Le pratiche di Carbon Farming sono importanti per la mitigazione del cambiamento climatico, ma sono sufficienti per raggiungere questo obiettivo? Il Centro Euro-Mediterraneo per i Cambiamenti Climatici (CMCC), come partner del progetto LIFE C-FARMs, ci riporta uno sguardo di insieme sulle potenzialità e sulle criticità nell’attuazione di queste pratiche per le aziende agroforestali.
Chi siete e che ruolo ricoprite all’interno della vostra organizzazione?
Sono Lucia Perugini, ricercatrice del CMCC, della Divisione relativa agli impatti sull’agricoltura, le foreste e i servizi ecosistemici (IAFES).
Quali attività svolgete nel vostro lavoro quotidiano?
Nel lavoro quotidiano mi occupo di identificare pratiche agricole sostenibili in grado di sequestrare nel suolo il carbonio atmosferico e di quantificarne il potenziale di mitigazione dei cambiamenti climatici. Il carbonio, infatti, può essere raccolto e immagazzinato sotto forma di humus, tramite pratiche che, recentemente, sono state definite di carbon farming, con un duplice beneficio: ambientale e agronomico.
Come procede l’identificazione dei principali sistemi colturali e di allevamento per la regione Lombardia?
L’identificazione è stata realizzata principalmente analizzando i dati della RICA (Rete d'Informazione Contabile Agricola) della Lombardia, un’indagine campionaria che classifica le aziende secondo il loro orientamento tecnico-produttivo e la loro dimensione economica. Sono stati così individuati i sistemi colturali e gli allevamenti più importanti della Regione, sia per numerosità aziendale che per superficie coltivata. La selezione delle tecniche di carbon farming, grazie all’incrocio con altri database amministrativi, ha poi ristretto il campo d’azione a quegli ordinamenti più utili agli scopi del progetto.
Ci sono delle criticità che avete riscontrato sino ad ora nel lavoro per l’azione sulle pratiche di Carbon Farming (azione A2)?

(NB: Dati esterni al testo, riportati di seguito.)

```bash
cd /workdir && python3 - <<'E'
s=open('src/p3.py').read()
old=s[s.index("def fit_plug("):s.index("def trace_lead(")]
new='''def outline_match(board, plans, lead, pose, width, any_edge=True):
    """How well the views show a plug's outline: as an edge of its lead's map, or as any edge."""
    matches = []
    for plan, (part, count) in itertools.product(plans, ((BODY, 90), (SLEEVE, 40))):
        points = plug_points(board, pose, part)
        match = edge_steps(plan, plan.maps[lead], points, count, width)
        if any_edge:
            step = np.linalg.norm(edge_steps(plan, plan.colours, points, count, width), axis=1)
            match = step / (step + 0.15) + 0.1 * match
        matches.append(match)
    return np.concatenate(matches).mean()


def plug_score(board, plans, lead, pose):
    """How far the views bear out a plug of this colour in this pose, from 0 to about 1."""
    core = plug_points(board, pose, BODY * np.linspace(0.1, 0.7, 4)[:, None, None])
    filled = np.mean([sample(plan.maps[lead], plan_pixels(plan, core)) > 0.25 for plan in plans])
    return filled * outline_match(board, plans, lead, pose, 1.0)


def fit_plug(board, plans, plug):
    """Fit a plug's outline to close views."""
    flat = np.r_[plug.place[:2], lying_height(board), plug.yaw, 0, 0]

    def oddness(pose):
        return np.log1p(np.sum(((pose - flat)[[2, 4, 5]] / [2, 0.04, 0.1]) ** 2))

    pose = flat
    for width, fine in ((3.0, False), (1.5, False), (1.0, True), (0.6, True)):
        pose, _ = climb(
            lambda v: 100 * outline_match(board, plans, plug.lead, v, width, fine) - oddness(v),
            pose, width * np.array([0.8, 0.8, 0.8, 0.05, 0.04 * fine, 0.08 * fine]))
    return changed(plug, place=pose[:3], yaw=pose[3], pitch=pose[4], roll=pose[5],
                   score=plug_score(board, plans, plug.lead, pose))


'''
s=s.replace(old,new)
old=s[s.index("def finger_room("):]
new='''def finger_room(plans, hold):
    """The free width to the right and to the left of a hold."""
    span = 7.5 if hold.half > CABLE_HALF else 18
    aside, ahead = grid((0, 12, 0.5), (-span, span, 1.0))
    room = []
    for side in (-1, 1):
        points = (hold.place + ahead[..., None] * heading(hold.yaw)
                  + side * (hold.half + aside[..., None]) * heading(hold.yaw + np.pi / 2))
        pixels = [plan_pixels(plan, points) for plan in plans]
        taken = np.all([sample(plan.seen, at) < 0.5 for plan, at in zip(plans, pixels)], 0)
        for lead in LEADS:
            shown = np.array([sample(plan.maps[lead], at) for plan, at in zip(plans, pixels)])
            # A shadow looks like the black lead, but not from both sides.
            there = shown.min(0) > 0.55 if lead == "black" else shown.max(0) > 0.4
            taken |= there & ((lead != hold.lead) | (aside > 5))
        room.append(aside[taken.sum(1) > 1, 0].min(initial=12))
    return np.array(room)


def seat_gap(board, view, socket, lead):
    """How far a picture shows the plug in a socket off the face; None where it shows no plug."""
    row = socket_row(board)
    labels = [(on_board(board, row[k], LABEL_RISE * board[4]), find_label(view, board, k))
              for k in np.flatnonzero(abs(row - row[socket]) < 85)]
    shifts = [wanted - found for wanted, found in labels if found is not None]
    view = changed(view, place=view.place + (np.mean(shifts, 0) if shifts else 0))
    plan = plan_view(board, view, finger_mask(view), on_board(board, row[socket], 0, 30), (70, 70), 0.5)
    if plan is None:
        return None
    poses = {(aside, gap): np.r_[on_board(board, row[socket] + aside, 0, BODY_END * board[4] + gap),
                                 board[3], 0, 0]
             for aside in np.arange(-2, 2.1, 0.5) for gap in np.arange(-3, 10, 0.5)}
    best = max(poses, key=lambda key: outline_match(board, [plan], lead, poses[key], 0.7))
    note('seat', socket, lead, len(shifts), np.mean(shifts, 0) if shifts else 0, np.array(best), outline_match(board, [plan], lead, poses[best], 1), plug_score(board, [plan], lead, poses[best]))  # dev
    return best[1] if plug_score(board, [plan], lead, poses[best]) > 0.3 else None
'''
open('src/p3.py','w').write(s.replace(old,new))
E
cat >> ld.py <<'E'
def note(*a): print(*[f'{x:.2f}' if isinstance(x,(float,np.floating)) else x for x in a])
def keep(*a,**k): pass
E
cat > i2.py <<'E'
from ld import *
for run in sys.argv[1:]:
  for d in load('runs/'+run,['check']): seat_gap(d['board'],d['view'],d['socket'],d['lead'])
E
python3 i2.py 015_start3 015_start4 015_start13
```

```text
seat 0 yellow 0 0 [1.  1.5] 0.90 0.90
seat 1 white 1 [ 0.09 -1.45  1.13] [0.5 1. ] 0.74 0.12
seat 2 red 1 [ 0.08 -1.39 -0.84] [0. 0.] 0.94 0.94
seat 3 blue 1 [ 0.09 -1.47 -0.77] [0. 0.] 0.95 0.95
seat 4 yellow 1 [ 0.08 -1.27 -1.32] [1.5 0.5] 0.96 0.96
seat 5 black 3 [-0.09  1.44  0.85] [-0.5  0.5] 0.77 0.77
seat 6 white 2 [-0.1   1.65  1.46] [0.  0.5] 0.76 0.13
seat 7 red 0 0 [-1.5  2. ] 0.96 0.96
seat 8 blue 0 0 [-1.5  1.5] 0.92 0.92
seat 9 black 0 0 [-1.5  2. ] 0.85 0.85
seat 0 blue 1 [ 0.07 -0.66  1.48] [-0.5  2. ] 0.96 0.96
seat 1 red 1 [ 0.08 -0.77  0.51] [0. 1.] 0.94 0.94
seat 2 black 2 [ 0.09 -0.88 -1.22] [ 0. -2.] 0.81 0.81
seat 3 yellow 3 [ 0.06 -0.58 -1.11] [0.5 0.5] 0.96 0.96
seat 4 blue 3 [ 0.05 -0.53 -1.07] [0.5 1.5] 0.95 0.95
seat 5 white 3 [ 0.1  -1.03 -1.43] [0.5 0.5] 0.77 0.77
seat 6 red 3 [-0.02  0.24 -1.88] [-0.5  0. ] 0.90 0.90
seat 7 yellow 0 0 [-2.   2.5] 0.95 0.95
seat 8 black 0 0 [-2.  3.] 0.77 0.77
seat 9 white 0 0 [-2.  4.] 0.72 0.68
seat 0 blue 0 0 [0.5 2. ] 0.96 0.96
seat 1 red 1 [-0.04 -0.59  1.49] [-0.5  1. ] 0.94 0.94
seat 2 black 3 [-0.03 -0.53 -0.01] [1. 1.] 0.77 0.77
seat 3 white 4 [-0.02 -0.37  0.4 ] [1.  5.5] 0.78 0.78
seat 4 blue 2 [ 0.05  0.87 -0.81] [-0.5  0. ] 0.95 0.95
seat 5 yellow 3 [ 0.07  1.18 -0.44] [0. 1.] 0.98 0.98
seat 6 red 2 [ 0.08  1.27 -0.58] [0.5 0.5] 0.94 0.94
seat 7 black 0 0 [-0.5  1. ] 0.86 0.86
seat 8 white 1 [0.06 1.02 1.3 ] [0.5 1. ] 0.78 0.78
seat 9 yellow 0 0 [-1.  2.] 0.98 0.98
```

Si. Per parlare di pratiche di mitigazione del cambiamento climatico andrebbe anche adottato un approccio definito di “analisi del ciclo di vita (LCA)” che tiene conto di tutte le emissioni generate da un sistema agricolo; considerare solo l’anidride carbonica sequestrata o non emessa al livello del suolo e, inoltre, nei soli primi 30 centimetri di suolo, comporta il rischio di sottostimare o sovrastimare il potenziale di mitigazione del clima da parte di alcune pratiche agricole.
Quali sono le necessità reali delle aziende per applicare le pratiche di carbon farming?
Per rispondere a questa domanda stiamo preparando un questionario da inviare ad un numero consistente di aziende agricole che operano in Regione Lombardia al fine di identificare l'attuale gestione della sostanza organica del suolo, le motivazioni che limitano gli agricoltori ad adottare pratiche alternative e le forme di sostegno in grado di promuovere una gestione più sostenibile. Ipotizziamo che l’azione sinergica fra incentivi economici, corretta informazione sui co-benefici agronomici, supporto tecnico adeguato e un maggiore valore di mercato dei prodotti derivanti dal carbon farming possa stimolare gli agricoltori nella transizione verso la sostenibilità, nella sua definizione più ampia: ambientale, economica e sociale.
Secondo voi, questa azione può essere facilmente implementata per le altre regioni italiane?
L’approccio utilizzato non è specifico per la Regione Lombardia, ma è potenzialmente applicabile in tutte le altre regioni italiane.
Quali sono i passi successivi della vostra attività?
In questo momento stiamo procedendo all’identificazione delle aziende dimostrative da coinvolgere nel progetto e parallelamente preparando il questionario per le aziende.Stiamo anche definendo il potenziale di sequestro di carbonio delle pratiche di carbon farming in base ad una revisione della letteratura scientifica.